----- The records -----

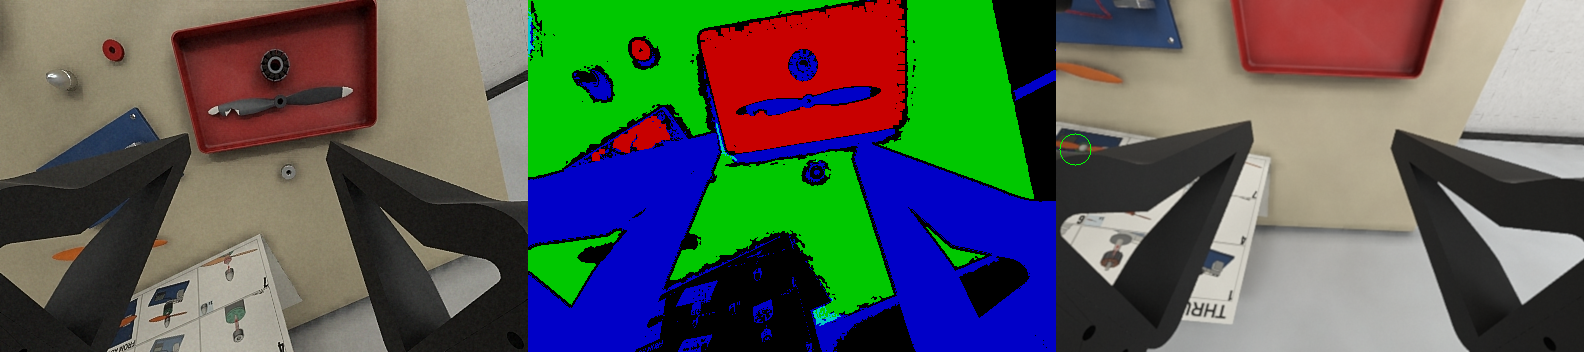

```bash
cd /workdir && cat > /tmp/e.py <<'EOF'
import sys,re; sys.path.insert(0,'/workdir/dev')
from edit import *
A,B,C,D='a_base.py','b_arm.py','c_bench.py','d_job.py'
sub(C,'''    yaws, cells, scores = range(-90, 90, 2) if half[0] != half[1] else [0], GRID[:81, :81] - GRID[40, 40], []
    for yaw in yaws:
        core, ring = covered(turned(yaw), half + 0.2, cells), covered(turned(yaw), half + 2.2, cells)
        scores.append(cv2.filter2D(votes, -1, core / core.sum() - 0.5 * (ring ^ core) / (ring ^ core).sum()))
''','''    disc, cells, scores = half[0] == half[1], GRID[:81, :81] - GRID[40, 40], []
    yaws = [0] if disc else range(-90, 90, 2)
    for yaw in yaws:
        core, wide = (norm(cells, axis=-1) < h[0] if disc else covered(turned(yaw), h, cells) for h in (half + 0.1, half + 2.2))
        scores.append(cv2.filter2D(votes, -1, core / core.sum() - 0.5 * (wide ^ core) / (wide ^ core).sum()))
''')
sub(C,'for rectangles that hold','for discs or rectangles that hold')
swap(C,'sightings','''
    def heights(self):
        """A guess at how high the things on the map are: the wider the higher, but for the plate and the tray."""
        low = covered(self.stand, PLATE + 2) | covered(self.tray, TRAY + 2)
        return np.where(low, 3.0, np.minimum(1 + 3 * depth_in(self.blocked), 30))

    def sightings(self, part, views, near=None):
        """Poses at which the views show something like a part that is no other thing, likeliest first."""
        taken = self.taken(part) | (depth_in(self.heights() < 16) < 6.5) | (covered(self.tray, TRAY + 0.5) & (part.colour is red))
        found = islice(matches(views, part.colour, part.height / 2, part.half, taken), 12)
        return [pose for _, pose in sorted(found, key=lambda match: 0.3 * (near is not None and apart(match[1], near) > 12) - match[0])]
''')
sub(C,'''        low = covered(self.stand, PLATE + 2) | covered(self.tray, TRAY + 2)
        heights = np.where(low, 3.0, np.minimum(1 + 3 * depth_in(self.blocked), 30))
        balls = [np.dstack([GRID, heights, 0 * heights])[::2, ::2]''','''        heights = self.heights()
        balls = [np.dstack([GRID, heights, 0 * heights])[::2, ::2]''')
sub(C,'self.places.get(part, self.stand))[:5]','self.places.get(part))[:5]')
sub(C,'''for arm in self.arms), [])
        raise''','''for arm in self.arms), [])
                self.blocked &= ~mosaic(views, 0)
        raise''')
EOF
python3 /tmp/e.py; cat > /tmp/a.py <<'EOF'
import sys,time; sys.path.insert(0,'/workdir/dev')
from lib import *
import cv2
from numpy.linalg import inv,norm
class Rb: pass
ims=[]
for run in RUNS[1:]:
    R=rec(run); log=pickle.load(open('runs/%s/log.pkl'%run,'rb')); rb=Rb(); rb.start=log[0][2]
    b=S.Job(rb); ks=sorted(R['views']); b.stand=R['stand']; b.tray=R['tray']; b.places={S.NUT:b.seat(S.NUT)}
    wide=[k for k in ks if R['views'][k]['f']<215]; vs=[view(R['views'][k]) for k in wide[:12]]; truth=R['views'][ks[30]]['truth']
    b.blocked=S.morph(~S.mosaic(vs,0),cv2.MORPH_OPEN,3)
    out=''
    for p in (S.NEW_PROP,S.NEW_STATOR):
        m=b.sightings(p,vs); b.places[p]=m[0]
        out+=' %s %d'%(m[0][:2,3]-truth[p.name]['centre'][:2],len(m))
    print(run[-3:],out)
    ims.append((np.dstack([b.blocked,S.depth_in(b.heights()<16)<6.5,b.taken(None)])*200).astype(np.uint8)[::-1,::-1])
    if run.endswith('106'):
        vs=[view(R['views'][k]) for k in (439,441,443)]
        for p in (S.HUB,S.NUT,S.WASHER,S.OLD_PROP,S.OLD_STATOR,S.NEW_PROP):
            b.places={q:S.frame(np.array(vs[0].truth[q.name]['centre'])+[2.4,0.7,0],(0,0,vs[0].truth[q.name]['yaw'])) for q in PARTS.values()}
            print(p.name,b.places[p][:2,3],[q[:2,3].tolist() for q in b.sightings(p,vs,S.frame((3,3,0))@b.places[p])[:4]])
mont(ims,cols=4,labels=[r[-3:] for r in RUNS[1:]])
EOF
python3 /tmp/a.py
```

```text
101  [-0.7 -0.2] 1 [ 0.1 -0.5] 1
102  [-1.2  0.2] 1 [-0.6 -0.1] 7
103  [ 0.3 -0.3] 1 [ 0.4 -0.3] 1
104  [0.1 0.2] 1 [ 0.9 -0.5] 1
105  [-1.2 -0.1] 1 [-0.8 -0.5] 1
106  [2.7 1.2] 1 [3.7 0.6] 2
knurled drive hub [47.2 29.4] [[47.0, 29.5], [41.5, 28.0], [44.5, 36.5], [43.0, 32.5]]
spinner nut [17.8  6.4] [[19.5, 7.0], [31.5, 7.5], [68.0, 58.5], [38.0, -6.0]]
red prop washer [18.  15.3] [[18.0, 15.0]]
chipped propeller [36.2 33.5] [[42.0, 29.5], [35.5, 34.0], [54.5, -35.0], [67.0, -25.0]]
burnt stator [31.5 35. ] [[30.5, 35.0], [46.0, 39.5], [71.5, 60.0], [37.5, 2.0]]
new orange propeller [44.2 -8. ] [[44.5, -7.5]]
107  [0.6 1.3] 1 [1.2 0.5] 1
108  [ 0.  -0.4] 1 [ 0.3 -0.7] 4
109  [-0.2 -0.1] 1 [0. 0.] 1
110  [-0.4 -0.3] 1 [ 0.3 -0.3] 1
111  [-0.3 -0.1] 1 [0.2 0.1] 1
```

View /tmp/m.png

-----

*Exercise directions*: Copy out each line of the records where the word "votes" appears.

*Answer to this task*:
        scores.append(cv2.filter2D(votes, -1, core / core.sum() - 0.5 * (ring ^ core) / (ring ^ core).sum()))
        scores.append(cv2.filter2D(votes, -1, core / core.sum() - 0.5 * (wide ^ core) / (wide ^ core).sum()))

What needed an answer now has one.